Ezgi Hamzaçebi’nin “Canavarların Vaatleri” adlı çalışması, Metis Kitap etiketiyle okuyucuyla buluştu. Kitap, çağdaş edebiyat eleştirisinin güncel metinlere yaklaşımında benimsediği yeni okuma yöntemlerini merkeze alıyor. Hamzaçebi, 1990 sonrası yayımlanmış eserleri feminist spekülatif kurgu başlığı altında toplayarak, musallatbilim, posthümanist ve yeni materyalist teoriler ışığında inceliyor.

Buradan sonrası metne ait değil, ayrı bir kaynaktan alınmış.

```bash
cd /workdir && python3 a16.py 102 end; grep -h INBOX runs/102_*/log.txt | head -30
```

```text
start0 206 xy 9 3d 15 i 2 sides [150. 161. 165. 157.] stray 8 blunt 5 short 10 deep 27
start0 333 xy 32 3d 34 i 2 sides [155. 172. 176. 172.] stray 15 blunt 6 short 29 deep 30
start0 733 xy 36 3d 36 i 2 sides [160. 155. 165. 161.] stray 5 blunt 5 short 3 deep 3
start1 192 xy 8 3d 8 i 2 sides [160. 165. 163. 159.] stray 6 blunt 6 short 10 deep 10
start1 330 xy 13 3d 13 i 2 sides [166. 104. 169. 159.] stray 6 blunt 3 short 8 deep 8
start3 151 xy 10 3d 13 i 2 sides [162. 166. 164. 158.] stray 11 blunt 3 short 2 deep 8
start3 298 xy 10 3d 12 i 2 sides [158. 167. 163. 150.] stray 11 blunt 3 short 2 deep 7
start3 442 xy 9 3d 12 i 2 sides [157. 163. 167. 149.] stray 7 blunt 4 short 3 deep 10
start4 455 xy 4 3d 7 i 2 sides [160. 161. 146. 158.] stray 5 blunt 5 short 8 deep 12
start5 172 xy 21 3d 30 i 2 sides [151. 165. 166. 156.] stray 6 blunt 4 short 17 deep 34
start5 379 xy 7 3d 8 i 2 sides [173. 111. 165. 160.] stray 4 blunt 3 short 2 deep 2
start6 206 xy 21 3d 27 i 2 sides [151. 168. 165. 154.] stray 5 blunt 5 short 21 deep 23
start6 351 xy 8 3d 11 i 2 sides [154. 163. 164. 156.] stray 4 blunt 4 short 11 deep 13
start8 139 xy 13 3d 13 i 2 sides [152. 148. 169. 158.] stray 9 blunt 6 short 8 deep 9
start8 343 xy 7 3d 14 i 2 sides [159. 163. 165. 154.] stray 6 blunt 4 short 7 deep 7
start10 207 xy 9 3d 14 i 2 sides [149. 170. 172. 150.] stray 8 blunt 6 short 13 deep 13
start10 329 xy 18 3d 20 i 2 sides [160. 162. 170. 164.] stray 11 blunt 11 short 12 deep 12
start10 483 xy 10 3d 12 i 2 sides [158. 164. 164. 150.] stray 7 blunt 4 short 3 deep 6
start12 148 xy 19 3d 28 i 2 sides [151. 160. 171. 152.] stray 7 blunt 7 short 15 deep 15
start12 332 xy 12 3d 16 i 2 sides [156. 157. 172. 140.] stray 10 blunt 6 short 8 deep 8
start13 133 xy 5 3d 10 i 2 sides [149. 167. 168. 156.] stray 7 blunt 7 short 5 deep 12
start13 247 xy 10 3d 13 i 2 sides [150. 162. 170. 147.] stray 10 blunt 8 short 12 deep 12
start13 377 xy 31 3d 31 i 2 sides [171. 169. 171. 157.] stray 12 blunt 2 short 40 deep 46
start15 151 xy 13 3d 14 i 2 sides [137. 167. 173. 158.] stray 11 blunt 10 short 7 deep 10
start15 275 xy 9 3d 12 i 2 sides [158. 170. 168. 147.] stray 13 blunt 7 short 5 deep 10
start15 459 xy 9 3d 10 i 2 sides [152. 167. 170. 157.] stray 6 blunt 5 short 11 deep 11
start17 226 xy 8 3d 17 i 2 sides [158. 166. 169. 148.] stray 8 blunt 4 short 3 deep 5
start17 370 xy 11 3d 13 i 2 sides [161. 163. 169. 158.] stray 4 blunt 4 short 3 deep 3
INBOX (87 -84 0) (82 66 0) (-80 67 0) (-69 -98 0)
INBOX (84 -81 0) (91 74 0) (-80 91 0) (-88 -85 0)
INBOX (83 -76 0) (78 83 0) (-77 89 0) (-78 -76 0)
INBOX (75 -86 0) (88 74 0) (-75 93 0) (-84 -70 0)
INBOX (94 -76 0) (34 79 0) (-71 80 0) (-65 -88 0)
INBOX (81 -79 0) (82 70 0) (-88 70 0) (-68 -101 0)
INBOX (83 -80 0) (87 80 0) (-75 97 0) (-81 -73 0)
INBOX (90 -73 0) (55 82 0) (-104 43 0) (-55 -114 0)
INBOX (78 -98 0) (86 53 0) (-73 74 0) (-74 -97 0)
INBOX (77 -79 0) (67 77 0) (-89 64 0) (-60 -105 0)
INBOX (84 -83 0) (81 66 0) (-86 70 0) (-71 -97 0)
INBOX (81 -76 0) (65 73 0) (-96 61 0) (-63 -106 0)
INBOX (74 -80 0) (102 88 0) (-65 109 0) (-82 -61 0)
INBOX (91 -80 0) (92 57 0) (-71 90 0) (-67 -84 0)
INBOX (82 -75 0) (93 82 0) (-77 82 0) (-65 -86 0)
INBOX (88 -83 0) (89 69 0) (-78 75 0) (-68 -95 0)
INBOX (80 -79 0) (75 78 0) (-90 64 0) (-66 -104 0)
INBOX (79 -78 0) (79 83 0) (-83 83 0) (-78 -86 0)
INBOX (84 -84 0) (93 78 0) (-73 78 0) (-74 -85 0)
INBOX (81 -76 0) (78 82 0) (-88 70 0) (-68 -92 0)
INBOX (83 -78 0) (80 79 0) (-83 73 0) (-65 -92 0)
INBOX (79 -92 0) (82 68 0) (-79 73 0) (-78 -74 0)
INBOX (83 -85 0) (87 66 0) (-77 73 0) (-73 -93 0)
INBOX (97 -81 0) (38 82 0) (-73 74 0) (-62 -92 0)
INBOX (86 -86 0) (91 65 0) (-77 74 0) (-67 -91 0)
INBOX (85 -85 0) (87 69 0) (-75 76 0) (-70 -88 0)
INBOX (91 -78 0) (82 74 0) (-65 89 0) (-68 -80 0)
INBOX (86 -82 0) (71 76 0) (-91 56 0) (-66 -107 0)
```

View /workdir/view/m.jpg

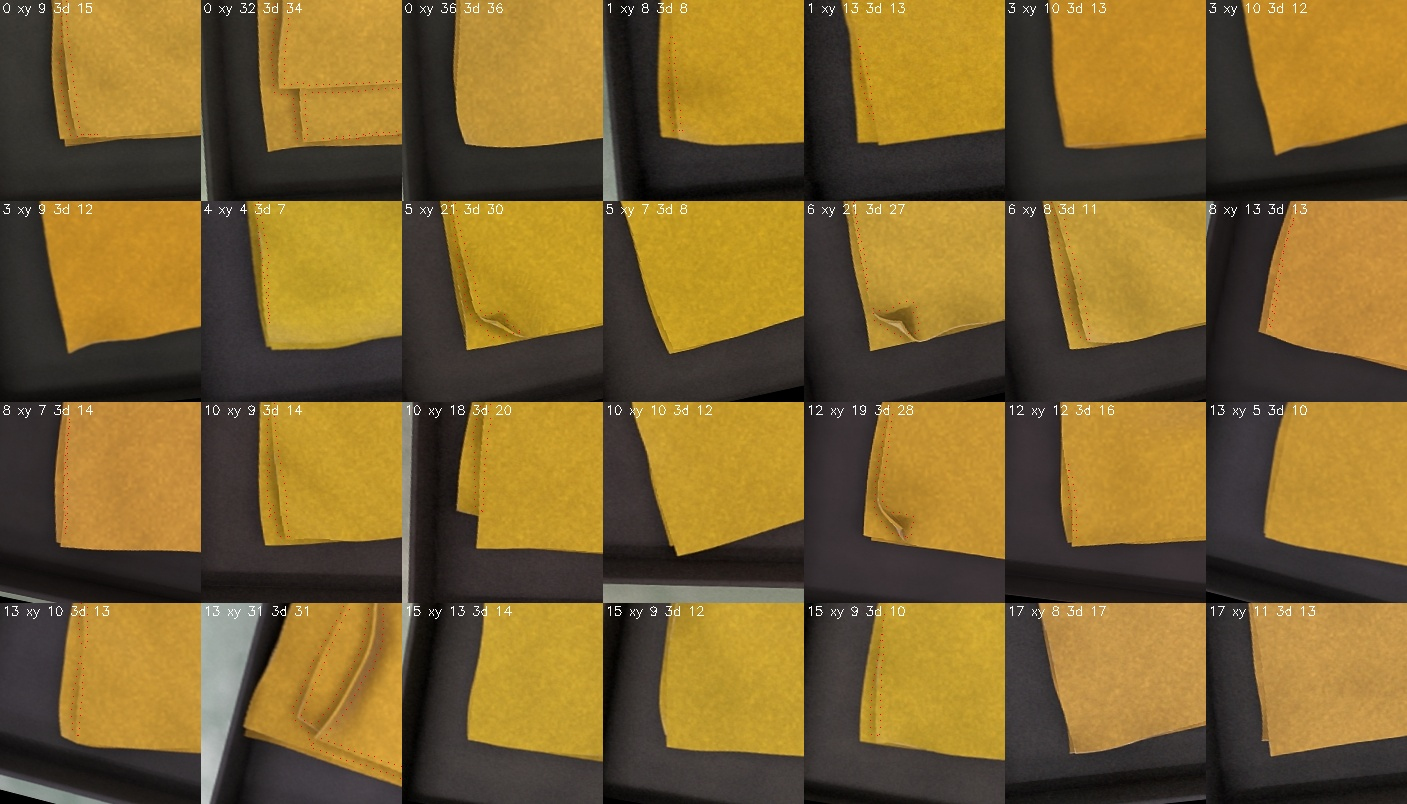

Suat Derviş’in “Buhran Gecesi”nden Nazlı Karabıyıkoğlu’nun “Kadın Kürkünde Rüya”sına uzanan yaklaşık yüz yıllık bir zaman diliminde, “biz” olmanın sorgulandığı, “ben” derken ötekine karşı etik bir hassasiyetin karakterlere veya anlatıcıya nüfuz ettiği metinler ele alınıyor. Kitap, bu metinlere musallat olan canavar ve hayaletlerin sunduğu etik ve politik potansiyelleri, edebi temsilin bu potansiyelleri gerçekleştirme imkanlarını ve sınırlılıklarını tartışmaya açıyor.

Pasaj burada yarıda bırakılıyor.